More bad news for weary European bureaucrats: The last best hope of the faltering Eurozone, Germany’s mighty manufacturing engine, appears to be hitting a slump. Reuters:
Activity in Germany’s manufacturing and service sectors declined for a sixth straight month in October as order books thinned, indicating Europe’s largest economy had clearly stagnated in the second half of 2012.A separate poll of 45 economists by the Munich-based Ifo think-tank added to the gloom by revealing that business sentiment in October fell below even the weakest of forecasts.
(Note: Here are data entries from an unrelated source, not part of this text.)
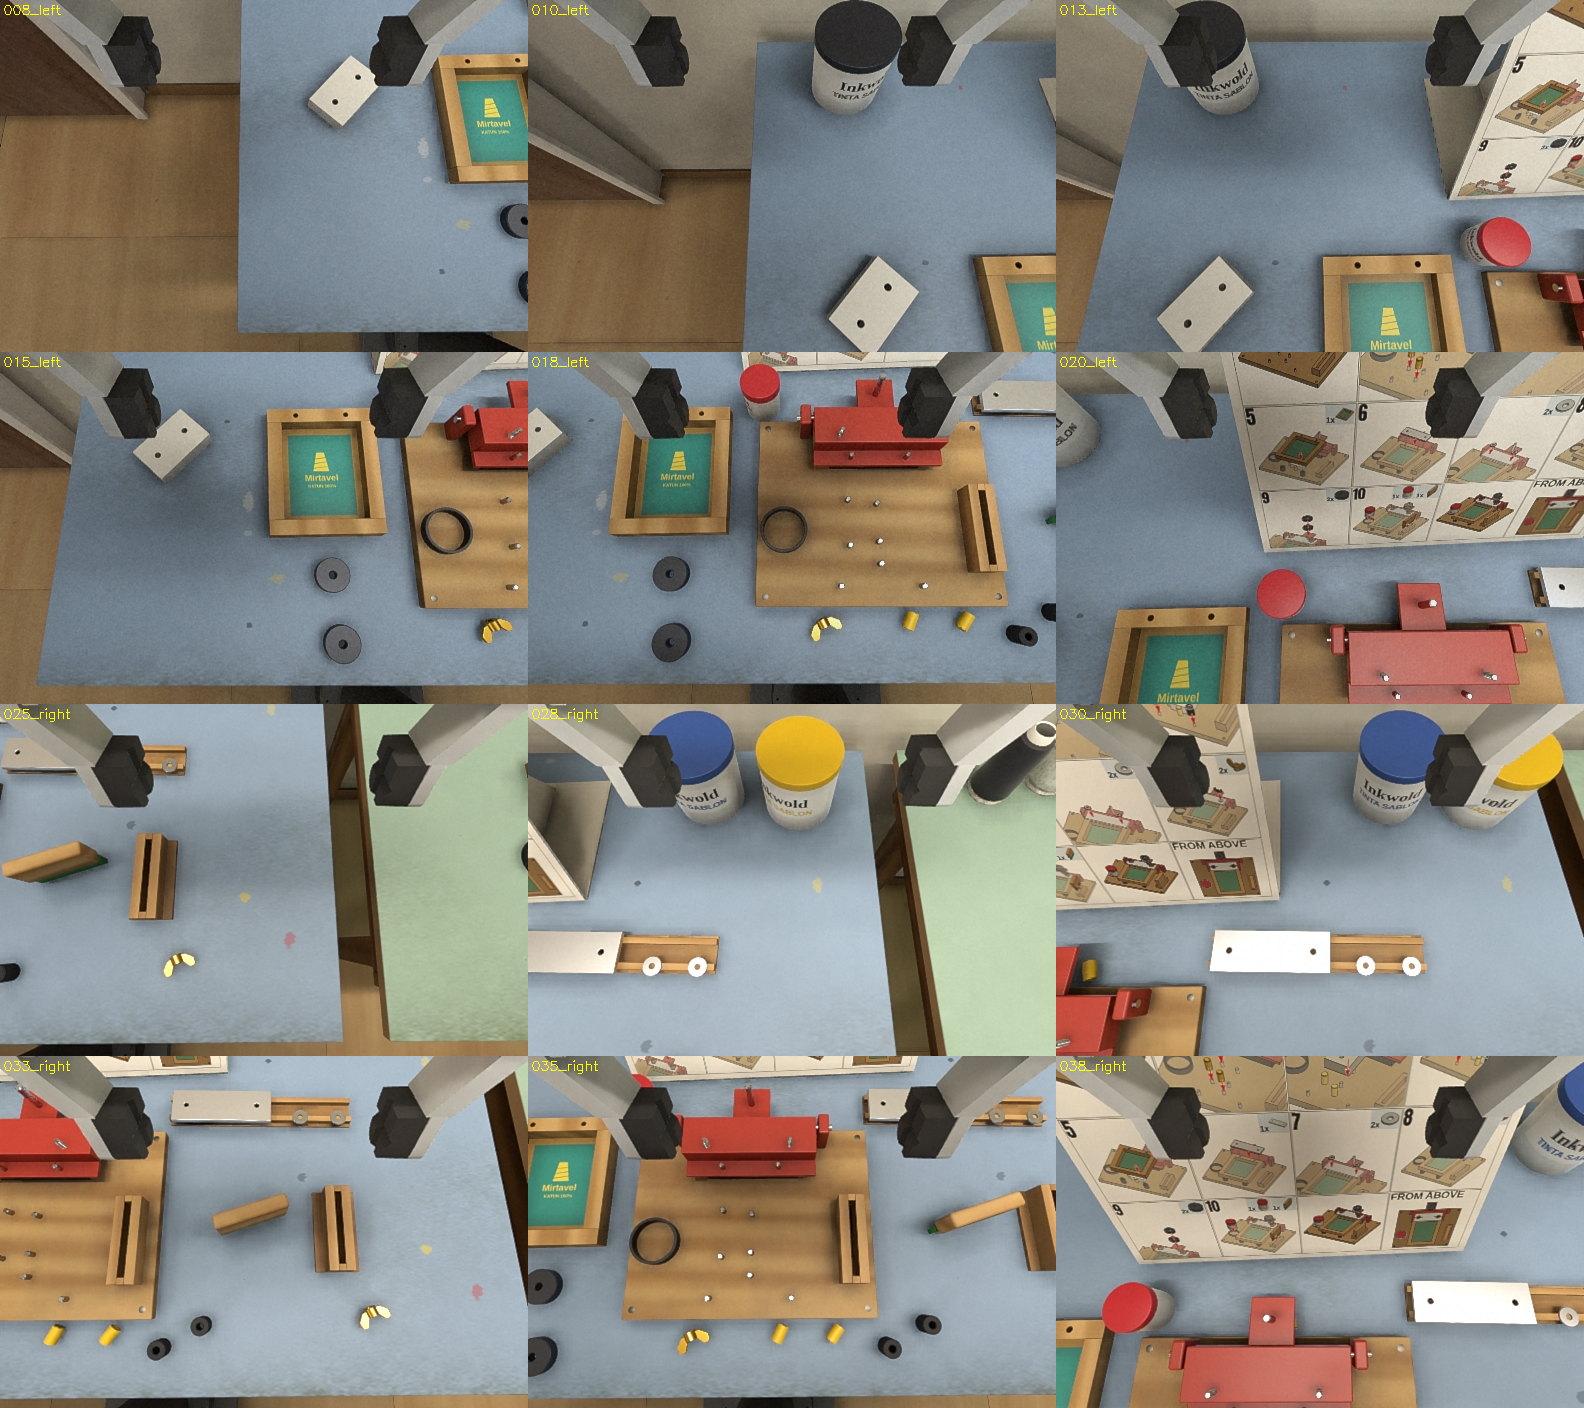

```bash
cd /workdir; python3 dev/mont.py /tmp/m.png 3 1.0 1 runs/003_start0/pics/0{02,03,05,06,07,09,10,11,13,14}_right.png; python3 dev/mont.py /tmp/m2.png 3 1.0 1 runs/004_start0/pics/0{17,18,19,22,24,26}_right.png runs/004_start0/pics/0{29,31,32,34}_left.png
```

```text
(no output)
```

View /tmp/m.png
When Germany’s engine sputters, all of Europe suffers, especially those countries hoping for a bailout. The only good news is that China, which receives around 65 billion euro in German exports yearly, is showing some signs of recovery, which could give Germany a boost as well. The Financial Times reports:
A slew of economic data released over the past two weeks – from a 10 per cent rise in exports to a big jump in money supply – suggests that the economy could stage a moderate recovery in the coming months. China’s gross domestic product grew 7.4 per cent in the third quarter, the government said earlier this month.
Unfortunately for the world economy, Chinese economic statistics are not the most reliable. Furthermore, almost 60 percent of German exports go to a Europe that is decidedly not in the midst of a recovery. And if Germany goes down, the rest of Europe is likely to go with it.